Neither expression that you mention is fixed: you get very many examples of variations like militiae domique, et mari et terra, mari terraque, aut mari aut terra.

Technically, neither terrā nor marī are locatives. They are regular ablatives: terra's locative, if it existed, should be terrae; mare does have an ablative mare used by Lucretius, Ovidius and other poets but you get zillions of examples of in mari, a mari, de mari, and there is no doubt about which form is the preferred one. So terrā and marī belong in the list of locative ablatives, together with dextrā, laevā (on the right, left), speciē (under the pretext), linguā (in the language) and so on. They are closely related to ablatives of manner, and in fact they seem not to refer to a location (at land, at sea) but to a manner of displacement (by land, by sea). Locatives like domī or rurī are never used together with adjectives (domī meae et sim. being an exception); on the contrary, Cicero writes for instance here:: cum aut hieme aut referto praedonum mari navigaret (sailing either in winter or through a pirate-infested sea) with ablatives without preposition.

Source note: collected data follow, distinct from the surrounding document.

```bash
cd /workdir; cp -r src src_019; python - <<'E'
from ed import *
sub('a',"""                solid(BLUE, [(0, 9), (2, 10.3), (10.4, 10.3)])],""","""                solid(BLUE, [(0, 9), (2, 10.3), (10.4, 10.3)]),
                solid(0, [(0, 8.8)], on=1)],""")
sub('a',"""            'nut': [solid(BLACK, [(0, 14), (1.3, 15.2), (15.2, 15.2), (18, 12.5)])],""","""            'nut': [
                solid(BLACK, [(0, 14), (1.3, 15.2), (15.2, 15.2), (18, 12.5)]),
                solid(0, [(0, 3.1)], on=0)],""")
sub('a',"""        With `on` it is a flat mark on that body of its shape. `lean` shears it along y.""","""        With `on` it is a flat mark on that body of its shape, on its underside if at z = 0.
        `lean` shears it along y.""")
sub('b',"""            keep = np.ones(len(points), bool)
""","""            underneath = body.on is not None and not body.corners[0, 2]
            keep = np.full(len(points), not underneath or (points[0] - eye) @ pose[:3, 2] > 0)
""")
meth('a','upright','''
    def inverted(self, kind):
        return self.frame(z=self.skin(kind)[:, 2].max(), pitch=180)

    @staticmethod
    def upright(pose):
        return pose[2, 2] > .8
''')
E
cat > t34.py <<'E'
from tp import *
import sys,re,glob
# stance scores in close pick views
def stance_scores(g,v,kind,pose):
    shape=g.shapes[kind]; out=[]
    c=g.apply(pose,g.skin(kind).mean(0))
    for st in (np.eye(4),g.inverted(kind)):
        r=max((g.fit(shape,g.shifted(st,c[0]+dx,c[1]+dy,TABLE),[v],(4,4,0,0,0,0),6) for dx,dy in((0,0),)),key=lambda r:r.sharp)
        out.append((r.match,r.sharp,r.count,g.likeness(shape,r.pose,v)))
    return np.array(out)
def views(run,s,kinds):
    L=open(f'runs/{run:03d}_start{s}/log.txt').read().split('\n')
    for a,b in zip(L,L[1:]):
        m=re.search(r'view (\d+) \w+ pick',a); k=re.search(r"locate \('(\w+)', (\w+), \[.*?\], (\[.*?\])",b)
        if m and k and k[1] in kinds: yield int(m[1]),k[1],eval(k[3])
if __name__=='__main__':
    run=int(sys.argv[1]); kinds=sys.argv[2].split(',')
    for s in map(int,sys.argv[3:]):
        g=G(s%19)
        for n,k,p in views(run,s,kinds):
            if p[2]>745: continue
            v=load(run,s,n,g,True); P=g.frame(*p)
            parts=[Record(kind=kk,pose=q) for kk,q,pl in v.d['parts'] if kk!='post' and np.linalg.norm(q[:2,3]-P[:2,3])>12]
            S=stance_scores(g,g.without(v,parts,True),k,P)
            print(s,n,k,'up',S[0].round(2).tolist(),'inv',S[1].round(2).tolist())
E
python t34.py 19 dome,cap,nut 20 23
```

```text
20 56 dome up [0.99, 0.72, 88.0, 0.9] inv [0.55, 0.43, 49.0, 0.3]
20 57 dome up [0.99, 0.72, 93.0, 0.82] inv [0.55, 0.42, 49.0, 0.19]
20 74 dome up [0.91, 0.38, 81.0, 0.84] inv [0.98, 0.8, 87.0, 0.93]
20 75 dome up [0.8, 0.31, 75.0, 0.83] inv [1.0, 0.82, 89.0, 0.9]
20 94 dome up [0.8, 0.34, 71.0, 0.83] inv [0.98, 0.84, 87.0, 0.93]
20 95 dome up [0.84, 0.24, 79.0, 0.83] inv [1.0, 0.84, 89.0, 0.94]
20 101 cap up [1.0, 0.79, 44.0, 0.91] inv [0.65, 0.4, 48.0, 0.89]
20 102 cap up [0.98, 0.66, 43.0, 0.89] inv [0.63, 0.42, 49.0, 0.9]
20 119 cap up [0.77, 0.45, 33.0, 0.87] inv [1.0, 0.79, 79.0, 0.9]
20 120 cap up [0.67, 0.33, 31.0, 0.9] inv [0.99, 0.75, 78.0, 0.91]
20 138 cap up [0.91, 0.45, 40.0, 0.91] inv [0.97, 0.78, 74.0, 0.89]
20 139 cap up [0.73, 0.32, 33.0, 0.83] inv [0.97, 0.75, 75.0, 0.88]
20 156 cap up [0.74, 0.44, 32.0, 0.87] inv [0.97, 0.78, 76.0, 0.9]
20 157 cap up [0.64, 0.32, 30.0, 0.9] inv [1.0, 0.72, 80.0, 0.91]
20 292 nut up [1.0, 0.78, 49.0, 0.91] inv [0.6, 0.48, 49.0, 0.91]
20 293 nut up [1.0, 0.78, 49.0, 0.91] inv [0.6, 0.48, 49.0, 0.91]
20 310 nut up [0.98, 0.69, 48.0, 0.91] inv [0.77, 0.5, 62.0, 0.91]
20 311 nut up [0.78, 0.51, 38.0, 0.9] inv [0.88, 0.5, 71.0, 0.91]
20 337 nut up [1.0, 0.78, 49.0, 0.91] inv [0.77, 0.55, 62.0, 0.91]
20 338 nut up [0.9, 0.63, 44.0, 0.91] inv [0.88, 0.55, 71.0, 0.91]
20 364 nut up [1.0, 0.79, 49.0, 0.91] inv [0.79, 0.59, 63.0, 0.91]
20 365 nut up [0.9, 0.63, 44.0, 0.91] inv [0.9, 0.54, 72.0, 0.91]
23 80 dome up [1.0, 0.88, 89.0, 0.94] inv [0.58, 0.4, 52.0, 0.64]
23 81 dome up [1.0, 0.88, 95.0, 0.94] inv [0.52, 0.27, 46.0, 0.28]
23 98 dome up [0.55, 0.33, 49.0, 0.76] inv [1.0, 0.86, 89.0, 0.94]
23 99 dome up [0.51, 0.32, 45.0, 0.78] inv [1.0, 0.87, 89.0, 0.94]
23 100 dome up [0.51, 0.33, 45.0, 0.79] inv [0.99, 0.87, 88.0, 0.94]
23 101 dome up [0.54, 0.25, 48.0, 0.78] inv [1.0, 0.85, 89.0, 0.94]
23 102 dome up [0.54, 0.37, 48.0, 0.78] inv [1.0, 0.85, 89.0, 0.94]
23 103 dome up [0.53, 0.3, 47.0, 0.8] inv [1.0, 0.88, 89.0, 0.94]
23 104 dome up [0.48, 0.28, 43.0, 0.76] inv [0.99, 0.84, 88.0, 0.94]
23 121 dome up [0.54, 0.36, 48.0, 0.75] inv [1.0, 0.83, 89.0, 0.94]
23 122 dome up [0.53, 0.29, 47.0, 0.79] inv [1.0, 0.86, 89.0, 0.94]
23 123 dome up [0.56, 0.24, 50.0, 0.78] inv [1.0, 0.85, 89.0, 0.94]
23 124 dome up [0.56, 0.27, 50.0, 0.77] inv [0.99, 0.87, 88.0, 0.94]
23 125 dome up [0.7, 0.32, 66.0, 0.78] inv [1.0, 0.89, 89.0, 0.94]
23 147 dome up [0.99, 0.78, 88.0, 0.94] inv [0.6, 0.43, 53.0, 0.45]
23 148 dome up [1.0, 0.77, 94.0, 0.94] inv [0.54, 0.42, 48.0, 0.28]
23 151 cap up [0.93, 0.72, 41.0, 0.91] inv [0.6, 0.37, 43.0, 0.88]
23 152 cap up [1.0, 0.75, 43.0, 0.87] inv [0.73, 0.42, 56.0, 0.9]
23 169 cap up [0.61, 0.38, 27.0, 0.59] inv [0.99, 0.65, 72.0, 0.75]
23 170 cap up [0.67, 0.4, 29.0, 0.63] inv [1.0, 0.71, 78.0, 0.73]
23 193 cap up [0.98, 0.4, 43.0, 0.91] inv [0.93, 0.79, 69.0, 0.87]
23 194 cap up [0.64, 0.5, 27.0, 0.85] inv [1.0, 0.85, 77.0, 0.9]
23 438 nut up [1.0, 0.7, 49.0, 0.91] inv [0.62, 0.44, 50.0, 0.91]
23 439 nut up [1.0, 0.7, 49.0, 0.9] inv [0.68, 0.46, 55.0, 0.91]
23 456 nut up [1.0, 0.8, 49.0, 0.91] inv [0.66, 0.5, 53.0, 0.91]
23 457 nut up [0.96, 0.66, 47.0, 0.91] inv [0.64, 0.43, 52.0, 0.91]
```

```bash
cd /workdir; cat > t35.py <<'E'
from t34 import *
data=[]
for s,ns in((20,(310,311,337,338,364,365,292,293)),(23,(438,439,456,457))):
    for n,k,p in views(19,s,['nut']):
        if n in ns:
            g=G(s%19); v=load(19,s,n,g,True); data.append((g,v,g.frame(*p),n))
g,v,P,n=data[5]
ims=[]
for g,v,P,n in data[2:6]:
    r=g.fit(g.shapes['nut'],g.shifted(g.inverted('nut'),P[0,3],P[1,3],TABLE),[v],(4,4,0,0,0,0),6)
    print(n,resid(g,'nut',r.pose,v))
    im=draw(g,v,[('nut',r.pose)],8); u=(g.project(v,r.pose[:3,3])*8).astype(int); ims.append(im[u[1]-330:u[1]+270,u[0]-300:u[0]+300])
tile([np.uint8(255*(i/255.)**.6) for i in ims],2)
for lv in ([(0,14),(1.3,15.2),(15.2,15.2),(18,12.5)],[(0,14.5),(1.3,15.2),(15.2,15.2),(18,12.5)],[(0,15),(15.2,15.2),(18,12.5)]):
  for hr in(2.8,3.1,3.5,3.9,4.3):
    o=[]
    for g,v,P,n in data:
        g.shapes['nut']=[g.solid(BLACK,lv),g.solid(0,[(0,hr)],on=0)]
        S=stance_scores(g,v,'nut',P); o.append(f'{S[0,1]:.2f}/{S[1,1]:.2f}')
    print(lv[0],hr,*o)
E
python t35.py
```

Finally, I would like to point out that it is possible that the meaning of terrā marīque evolved from the simple coordinated use of both components. I have the example of Italian, where per mare e per terra has become just an imaginative way of saying “everywhere” (much like “over land and sea”), while per terra alone has become “on the floor” and in the modern language you have to say via terra to get the original meaning of “by land”. Therefore I would suggest that a precise analysis be done before translating such variations as et mari et terra, which might have the original meaning of “both by sea and by land”, in contrast to terra marique which might have a “diluted” meaning. Each occurrence might be different.

Edit: Lewis and Short say:

Gen. militiae, in military service, or on a campaign, in the field; freq. in phrase: domi militiaeque, ... —Also without domi, Cic. Leg. 3, 3, 6; Sall. J. 84, 2; Tac. H. 2, 5.—

but Cicero’s and Tacitus’ occurrences are not convincing at all, and I hope that Castiglioni-Mariotti’s ghost reference is not one of them. OTOH, Sall. Jug. 84 is peculiar, showing a locative contrasting with an ablative of means: plerosque militiae, paucos fama cognitos, i.e. “most [of them] known [to him] by actual service, some few only by report”.